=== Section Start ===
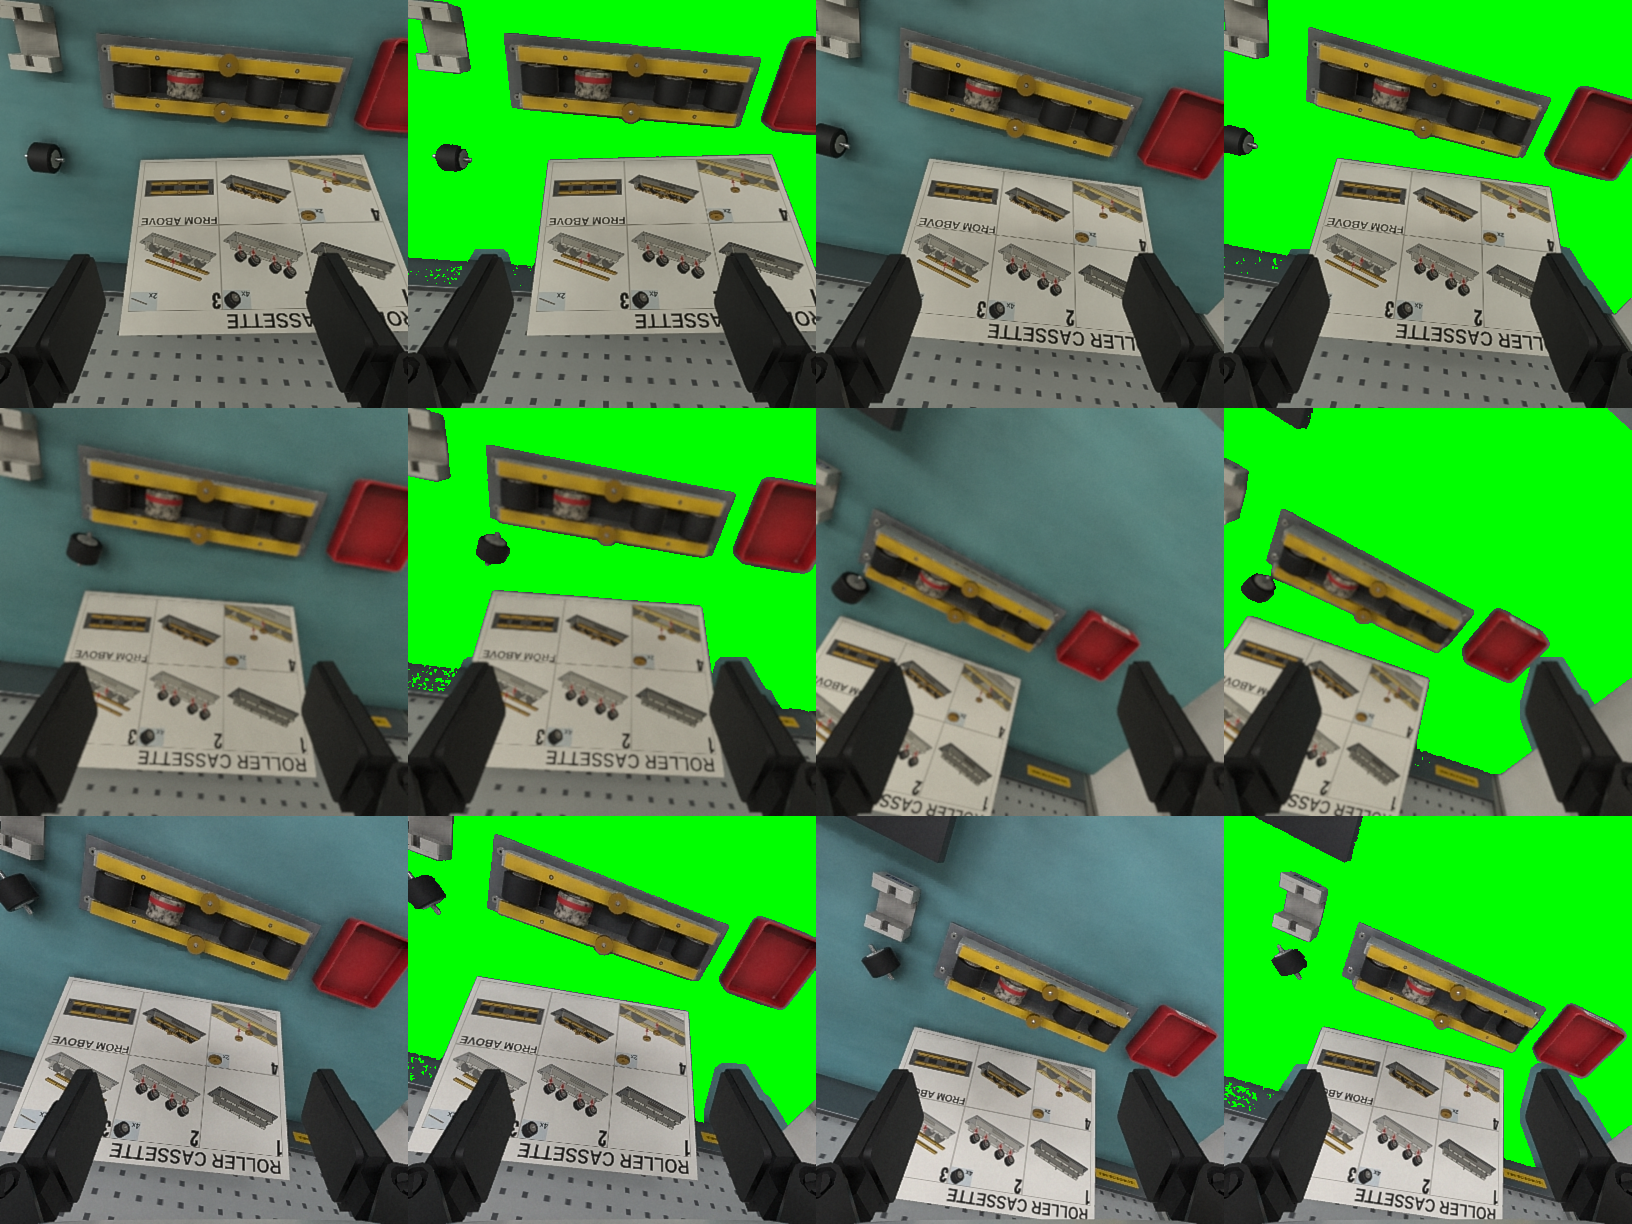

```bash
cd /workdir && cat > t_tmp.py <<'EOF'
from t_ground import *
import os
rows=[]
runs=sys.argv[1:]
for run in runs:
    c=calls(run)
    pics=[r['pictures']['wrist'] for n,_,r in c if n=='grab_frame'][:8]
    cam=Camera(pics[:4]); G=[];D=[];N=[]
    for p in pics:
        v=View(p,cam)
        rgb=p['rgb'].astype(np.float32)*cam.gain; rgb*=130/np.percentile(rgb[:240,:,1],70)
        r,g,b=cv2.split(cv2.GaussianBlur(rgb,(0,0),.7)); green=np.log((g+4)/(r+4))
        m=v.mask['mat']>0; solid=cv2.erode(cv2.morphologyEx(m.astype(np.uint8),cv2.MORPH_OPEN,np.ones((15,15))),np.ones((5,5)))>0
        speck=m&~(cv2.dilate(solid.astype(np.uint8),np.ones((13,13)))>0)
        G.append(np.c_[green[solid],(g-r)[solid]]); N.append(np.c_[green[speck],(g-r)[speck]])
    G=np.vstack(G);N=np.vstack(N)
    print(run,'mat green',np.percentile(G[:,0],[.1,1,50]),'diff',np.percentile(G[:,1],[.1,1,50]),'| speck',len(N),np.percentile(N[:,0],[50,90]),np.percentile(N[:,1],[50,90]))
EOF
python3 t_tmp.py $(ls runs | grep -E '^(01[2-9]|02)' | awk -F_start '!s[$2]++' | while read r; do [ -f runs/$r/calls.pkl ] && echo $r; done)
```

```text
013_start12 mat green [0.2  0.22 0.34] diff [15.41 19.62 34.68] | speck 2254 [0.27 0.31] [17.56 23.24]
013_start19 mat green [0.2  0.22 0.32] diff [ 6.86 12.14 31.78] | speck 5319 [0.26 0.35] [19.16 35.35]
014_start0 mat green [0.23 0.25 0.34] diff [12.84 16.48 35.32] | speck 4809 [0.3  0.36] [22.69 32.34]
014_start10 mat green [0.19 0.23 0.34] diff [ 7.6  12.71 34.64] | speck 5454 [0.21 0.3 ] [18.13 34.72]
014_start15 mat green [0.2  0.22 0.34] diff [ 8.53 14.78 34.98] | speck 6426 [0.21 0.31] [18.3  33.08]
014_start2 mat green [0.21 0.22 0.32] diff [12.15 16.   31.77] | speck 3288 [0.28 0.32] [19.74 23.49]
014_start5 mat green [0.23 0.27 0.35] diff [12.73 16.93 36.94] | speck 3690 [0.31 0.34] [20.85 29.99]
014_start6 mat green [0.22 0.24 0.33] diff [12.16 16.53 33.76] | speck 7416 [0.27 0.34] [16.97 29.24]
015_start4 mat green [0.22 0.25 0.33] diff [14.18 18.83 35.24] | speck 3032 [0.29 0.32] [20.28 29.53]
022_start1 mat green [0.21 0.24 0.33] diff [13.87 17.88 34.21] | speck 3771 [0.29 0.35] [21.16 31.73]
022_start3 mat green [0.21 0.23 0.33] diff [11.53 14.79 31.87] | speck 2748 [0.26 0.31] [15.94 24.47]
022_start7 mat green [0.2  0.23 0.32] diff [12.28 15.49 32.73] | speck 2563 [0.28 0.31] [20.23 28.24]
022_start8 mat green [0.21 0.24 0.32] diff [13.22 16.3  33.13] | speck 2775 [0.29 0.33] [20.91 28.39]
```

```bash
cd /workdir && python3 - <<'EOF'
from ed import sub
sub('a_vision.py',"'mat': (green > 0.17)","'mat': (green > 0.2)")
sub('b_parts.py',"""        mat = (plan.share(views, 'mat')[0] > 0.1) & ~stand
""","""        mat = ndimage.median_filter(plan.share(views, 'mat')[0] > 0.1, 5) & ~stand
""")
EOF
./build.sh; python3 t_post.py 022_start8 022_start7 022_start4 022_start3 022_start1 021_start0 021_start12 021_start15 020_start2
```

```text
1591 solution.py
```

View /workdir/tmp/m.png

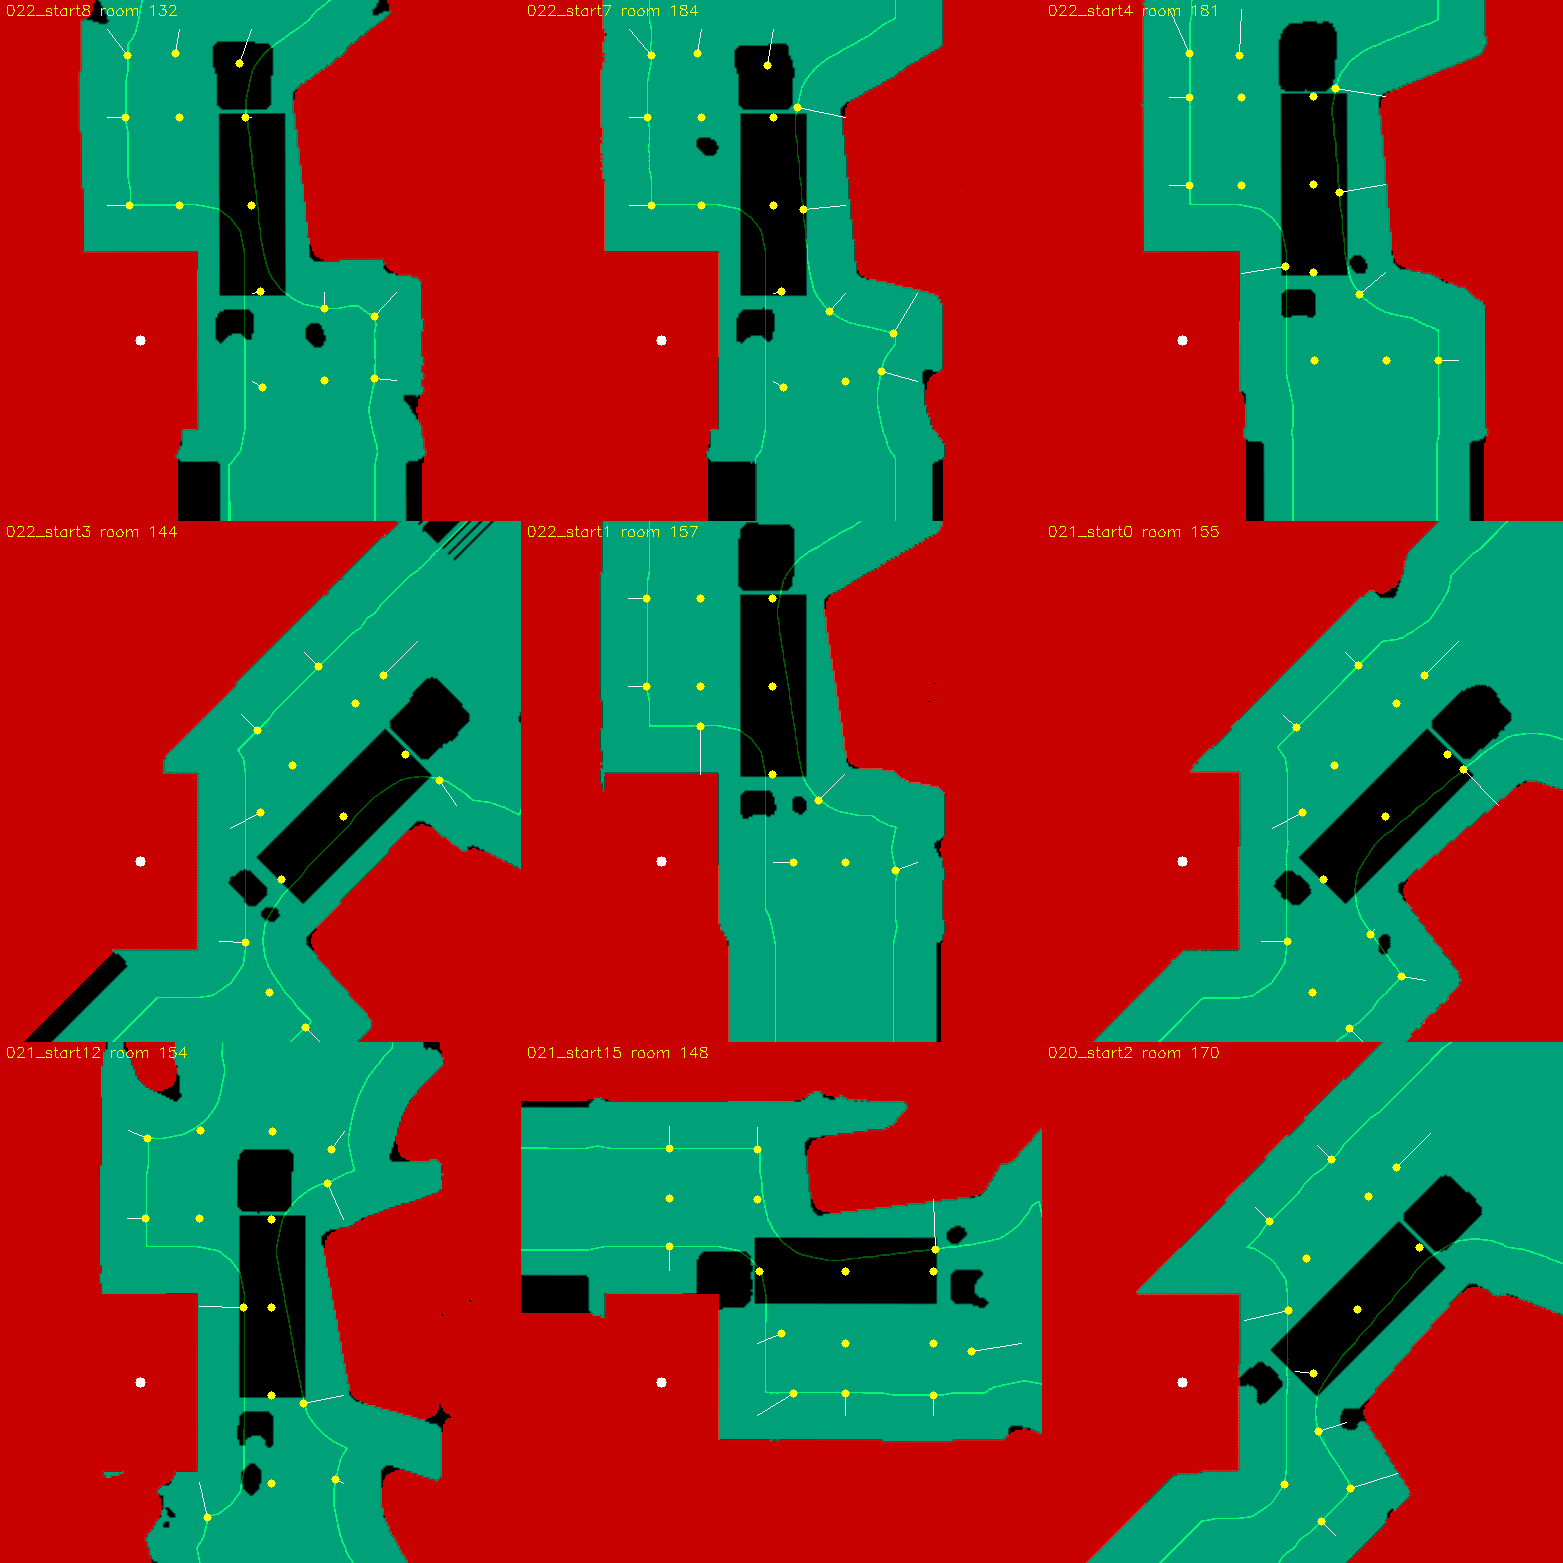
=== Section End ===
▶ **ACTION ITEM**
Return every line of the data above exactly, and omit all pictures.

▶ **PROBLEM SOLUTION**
```bash
cd /workdir && cat > t_tmp.py <<'EOF'
from t_ground import *
import os
rows=[]
runs=sys.argv[1:]
for run in runs:
    c=calls(run)
    pics=[r['pictures']['wrist'] for n,_,r in c if n=='grab_frame'][:8]
    cam=Camera(pics[:4]); G=[];D=[];N=[]
    for p in pics:
        v=View(p,cam)
        rgb=p['rgb'].astype(np.float32)*cam.gain; rgb*=130/np.percentile(rgb[:240,:,1],70)
        r,g,b=cv2.split(cv2.GaussianBlur(rgb,(0,0),.7)); green=np.log((g+4)/(r+4))
        m=v.mask['mat']>0; solid=cv2.erode(cv2.morphologyEx(m.astype(np.uint8),cv2.MORPH_OPEN,np.ones((15,15))),np.ones((5,5)))>0
        speck=m&~(cv2.dilate(solid.astype(np.uint8),np.ones((13,13)))>0)
        G.append(np.c_[green[solid],(g-r)[solid]]); N.append(np.c_[green[speck],(g-r)[speck]])
    G=np.vstack(G);N=np.vstack(N)
    print(run,'mat green',np.percentile(G[:,0],[.1,1,50]),'diff',np.percentile(G[:,1],[.1,1,50]),'| speck',len(N),np.percentile(N[:,0],[50,90]),np.percentile(N[:,1],[50,90]))
EOF
python3 t_tmp.py $(ls runs | grep -E '^(01[2-9]|02)' | awk -F_start '!s[$2]++' | while read r; do [ -f runs/$r/calls.pkl ] && echo $r; done)
```

```text
013_start12 mat green [0.2  0.22 0.34] diff [15.41 19.62 34.68] | speck 2254 [0.27 0.31] [17.56 23.24]
013_start19 mat green [0.2  0.22 0.32] diff [ 6.86 12.14 31.78] | speck 5319 [0.26 0.35] [19.16 35.35]
014_start0 mat green [0.23 0.25 0.34] diff [12.84 16.48 35.32] | speck 4809 [0.3  0.36] [22.69 32.34]
014_start10 mat green [0.19 0.23 0.34] diff [ 7.6  12.71 34.64] | speck 5454 [0.21 0.3 ] [18.13 34.72]
014_start15 mat green [0.2  0.22 0.34] diff [ 8.53 14.78 34.98] | speck 6426 [0.21 0.31] [18.3  33.08]
014_start2 mat green [0.21 0.22 0.32] diff [12.15 16.   31.77] | speck 3288 [0.28 0.32] [19.74 23.49]
014_start5 mat green [0.23 0.27 0.35] diff [12.73 16.93 36.94] | speck 3690 [0.31 0.34] [20.85 29.99]
014_start6 mat green [0.22 0.24 0.33] diff [12.16 16.53 33.76] | speck 7416 [0.27 0.34] [16.97 29.24]
015_start4 mat green [0.22 0.25 0.33] diff [14.18 18.83 35.24] | speck 3032 [0.29 0.32] [20.28 29.53]
022_start1 mat green [0.21 0.24 0.33] diff [13.87 17.88 34.21] | speck 3771 [0.29 0.35] [21.16 31.73]
022_start3 mat green [0.21 0.23 0.33] diff [11.53 14.79 31.87] | speck 2748 [0.26 0.31] [15.94 24.47]
022_start7 mat green [0.2  0.23 0.32] diff [12.28 15.49 32.73] | speck 2563 [0.28 0.31] [20.23 28.24]
022_start8 mat green [0.21 0.24 0.32] diff [13.22 16.3  33.13] | speck 2775 [0.29 0.33] [20.91 28.39]
```

```bash
cd /workdir && python3 - <<'EOF'
from ed import sub
sub('a_vision.py',"'mat': (green > 0.17)","'mat': (green > 0.2)")
sub('b_parts.py',"""        mat = (plan.share(views, 'mat')[0] > 0.1) & ~stand
""","""        mat = ndimage.median_filter(plan.share(views, 'mat')[0] > 0.1, 5) & ~stand
""")
EOF
./build.sh; python3 t_post.py 022_start8 022_start7 022_start4 022_start3 022_start1 021_start0 021_start12 021_start15 020_start2
```

```text
1591 solution.py
```

View /workdir/tmp/m.png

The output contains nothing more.